Tuesday 22 March 2016

Estrecho de Magallanes

I alluded to the quixotic history of the Magellan Strait in my last posting, and having anchored in Bahia Mansa off Paso del Hambre and spent some time ashore it is starting to really come alive.

This short stretch of coast contains several ruined pioneer settlements dating back to the 16th century. Until the mid 19th century this resulted in tragic consequences due to the inhospitable conditions and distance from any meaningful supply lines (Paso del Hambre translates as Port Famine) . The establishment of an independent Chile in 1818, followed by the introduction of steam driven ships, transformed the straits into an important trade route. It was only in 1849 that the settlement of Punta Arenas was founded, which today is the largest town in Patagonia.

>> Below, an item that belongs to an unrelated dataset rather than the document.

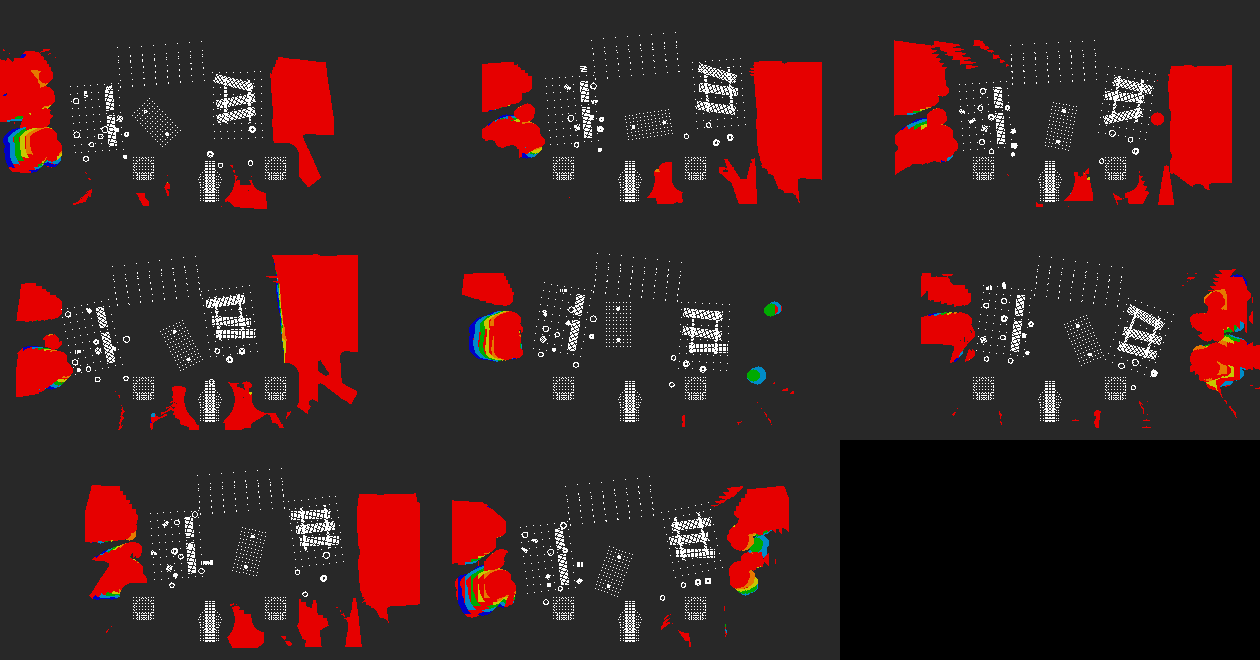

My principle objective in going ashore was to visit the isolated grave of Captain Pringle Stokes, who was commander of HMS Beagle until he shot himself in the head due to the “effects of the anxieties and hardship incurred while surveying the western shores of Tierra del Fuego” (according to the inscription on the grave). This act of suicide precipitated the promotion of Robert Fitzroy to captain the Beagle and the subsequent appointment of Charles Darwin (all accurately disclosed in the historical novel This Thing of Darkness by Harry Thompson).

So with my head down into the breeze I struck out to find the cemetery. It felt good to be stretching the legs after several days of being cooped up aboard. Within this extremely desolate area there was a large, modern building on the ridge above the anchorage which had me wondering what this could possibly be. As I was pondering this I passed a four-wheel drive vehicle (all non-metalled roads in these parts) pulled over to the side of the road, and the guy behind the wheel beckoned me over.

“Where are you going?”

I was a bit taken back by the directness of the question, but the face seemed friendly enough. I explained I was headed for the cemetery of the English captain, making the link to the Beagle and Darwin to try and persuade him that I wasn’t completely bonkers. Just when I thought I’d totally lost him he piped up with the name “Harry Thompson”.

The conversation then transferred into English and Randy explained that the shiny building I had seen was in fact a new visitor centre that he had been project managing for the last 6 years. It was an even bigger stroke of luck when he pointed out I was actually on the wrong road to the cemetery and that he would give me a lift.

“Are you sure I’m not interrupting you?”

“Well sort of, but I need a break anyway”.

Apparently he had been monitoring an area where people often come to barbeque (it was Sunday afternoon) as he was concerned about fires starting in the vicinity of his precious development.

It turned out that the project was more or less unique in the whole of Chile, a privately funded “Strait of Magellan Park”, backed by a local businessman, along with banks and the various tiers of government. Randy said that such a scheme would have been beyond the resources of the Chilean National Park body.

By the time he dropped me off at the cemetery he invited me and the rest of the Sea Wolf crew up to the visitor centre on Tuesday.

“Till Tuesday then”.   

So come Tuesday the four of us arrived at the visitor centre which was deserted to the point where it was slightly embarrassing how many people were working there. Like someone showing you where to park in an empty car park.

Randy generously waived the entrance fee for us, and gave some interesting insights into the history of the project and what it was hoping to achieve. He saw the visitor centre as a means to open discussion on what this stretch of coast means to Chileans, and particularly those living more locally. His perception was that historically the narrative has been dominated by the European settlers, and it was only really in his generation that this view has been questioned, with more recognition given to the indigenous tribes that lived here for thousands of years before the white man began charting the Americas.

The visitor centre wasn’t completely finished, but I was disappointed in what I saw. Whilst no expert on the area I had read enough elsewhere to find the displays lacking in the depth I was looking for. But maybe that was the point, simply to spark an interest and open dialogue about a very unique place.